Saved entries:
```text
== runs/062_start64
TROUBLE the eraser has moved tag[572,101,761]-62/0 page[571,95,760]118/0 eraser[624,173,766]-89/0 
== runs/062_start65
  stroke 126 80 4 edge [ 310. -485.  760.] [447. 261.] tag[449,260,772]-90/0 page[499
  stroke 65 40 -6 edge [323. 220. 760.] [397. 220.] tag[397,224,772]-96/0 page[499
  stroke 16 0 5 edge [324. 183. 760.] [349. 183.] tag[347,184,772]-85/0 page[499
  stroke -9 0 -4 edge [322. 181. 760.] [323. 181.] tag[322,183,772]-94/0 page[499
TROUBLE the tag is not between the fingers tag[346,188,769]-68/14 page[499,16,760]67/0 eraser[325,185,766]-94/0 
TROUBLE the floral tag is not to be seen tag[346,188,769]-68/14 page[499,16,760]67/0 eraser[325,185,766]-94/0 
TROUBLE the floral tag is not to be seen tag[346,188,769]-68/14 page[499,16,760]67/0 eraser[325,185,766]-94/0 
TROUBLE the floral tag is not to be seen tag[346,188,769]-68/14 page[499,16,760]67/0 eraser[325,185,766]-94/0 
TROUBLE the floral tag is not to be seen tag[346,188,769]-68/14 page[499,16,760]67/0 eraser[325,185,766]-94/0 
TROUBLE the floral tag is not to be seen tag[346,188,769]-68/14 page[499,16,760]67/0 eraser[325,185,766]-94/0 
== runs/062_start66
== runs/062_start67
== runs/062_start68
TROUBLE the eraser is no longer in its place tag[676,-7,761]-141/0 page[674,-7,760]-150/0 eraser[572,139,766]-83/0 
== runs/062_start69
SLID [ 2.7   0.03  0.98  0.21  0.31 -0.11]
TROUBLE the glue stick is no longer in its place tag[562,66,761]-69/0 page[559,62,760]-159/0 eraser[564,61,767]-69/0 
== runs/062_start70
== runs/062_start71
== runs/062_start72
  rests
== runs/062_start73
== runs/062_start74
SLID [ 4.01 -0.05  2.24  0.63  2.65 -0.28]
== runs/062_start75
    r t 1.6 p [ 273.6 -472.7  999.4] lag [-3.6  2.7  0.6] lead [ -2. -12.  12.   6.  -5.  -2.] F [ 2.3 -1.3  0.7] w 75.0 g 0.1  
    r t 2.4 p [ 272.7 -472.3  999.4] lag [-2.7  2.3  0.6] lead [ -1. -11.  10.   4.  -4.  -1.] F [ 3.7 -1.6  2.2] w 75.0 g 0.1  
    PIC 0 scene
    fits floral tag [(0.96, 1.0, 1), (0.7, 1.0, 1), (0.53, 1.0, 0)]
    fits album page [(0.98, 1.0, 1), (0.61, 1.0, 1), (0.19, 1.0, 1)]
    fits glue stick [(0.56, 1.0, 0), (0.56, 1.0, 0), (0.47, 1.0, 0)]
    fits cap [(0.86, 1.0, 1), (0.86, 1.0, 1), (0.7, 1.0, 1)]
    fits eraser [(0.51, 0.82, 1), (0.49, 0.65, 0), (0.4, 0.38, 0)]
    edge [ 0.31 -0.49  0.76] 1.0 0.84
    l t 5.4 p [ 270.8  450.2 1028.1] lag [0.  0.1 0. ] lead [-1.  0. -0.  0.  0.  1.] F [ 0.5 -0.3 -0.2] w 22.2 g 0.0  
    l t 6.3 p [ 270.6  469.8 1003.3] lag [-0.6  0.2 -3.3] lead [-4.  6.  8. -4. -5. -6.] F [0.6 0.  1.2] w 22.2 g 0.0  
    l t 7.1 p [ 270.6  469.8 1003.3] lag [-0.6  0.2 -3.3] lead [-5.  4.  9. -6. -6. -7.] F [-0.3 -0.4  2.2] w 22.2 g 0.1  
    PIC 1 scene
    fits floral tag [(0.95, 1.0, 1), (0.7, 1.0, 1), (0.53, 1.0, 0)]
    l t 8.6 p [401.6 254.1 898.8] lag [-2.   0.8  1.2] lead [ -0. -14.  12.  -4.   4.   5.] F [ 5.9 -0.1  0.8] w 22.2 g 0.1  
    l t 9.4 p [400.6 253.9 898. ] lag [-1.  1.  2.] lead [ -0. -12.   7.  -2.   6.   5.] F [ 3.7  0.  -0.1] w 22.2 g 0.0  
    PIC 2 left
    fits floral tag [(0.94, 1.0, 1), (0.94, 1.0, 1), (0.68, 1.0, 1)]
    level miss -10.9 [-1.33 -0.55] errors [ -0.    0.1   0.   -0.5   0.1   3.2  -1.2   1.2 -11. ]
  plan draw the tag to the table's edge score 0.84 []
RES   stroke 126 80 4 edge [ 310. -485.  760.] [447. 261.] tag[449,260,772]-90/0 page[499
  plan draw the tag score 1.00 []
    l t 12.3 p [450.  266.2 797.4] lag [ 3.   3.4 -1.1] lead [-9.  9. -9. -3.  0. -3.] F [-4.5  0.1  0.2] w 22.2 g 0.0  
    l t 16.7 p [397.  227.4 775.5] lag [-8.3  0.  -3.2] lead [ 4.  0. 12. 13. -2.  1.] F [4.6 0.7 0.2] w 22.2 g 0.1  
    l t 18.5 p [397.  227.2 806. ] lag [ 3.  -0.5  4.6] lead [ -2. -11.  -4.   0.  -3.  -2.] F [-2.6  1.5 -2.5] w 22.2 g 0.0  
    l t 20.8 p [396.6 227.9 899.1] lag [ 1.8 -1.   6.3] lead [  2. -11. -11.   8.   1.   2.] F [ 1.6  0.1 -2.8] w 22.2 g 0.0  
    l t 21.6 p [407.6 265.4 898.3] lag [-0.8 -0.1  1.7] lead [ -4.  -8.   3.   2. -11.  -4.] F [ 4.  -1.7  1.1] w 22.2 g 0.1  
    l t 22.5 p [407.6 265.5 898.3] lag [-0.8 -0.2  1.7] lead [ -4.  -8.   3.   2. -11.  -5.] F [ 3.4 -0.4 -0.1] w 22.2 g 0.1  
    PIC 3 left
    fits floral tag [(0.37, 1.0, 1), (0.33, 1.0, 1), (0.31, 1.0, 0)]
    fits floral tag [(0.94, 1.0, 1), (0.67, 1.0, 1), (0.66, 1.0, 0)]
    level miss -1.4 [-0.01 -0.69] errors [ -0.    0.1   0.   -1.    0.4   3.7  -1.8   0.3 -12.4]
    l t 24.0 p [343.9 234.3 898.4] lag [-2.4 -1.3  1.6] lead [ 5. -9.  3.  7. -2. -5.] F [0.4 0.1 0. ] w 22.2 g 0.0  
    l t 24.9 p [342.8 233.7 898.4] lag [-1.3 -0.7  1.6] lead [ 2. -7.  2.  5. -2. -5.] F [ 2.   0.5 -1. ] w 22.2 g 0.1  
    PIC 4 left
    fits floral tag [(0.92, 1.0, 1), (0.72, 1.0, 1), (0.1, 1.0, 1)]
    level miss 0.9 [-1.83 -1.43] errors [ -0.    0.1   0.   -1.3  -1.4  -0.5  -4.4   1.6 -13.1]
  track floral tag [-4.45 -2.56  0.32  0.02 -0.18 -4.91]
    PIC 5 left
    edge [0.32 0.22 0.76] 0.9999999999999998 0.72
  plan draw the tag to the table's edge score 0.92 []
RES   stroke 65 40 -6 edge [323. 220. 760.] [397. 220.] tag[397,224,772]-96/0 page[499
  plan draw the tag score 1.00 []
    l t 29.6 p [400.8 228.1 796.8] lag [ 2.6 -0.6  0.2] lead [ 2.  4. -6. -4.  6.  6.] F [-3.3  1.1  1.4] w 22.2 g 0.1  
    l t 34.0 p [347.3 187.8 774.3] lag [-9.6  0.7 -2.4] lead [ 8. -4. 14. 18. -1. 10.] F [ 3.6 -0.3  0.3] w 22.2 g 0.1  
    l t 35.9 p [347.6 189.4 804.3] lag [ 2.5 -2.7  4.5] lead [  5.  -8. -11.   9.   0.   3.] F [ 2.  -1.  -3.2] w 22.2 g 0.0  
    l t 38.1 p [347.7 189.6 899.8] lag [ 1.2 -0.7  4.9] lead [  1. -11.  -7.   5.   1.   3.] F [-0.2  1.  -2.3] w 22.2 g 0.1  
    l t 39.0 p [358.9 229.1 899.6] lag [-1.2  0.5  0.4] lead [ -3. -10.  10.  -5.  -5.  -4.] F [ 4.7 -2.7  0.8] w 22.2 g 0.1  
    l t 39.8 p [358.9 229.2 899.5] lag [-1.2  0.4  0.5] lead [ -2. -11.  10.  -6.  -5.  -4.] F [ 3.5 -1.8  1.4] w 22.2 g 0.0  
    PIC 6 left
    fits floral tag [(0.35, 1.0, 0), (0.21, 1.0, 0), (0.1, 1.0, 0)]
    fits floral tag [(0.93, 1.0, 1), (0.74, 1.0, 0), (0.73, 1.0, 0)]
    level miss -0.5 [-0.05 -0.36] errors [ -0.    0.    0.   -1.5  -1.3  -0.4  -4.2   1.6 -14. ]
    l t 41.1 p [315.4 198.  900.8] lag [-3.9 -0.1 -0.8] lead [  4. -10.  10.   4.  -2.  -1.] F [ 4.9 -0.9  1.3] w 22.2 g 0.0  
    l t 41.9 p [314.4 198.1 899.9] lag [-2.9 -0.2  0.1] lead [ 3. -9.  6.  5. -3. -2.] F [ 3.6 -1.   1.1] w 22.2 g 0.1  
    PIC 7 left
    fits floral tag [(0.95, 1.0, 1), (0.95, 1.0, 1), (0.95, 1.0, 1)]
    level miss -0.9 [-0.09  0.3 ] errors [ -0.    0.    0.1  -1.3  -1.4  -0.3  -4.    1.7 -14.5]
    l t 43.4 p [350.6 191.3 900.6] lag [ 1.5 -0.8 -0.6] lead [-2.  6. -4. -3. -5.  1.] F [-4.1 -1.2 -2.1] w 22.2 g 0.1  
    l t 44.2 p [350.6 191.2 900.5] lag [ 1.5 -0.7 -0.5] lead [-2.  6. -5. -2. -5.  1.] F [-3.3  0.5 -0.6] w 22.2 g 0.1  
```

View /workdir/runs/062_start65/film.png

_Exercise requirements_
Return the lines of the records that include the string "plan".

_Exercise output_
  plan draw the tag to the table's edge score 0.84 []
  plan draw the tag score 1.00 []
  plan draw the tag to the table's edge score 0.92 []
  plan draw the tag score 1.00 []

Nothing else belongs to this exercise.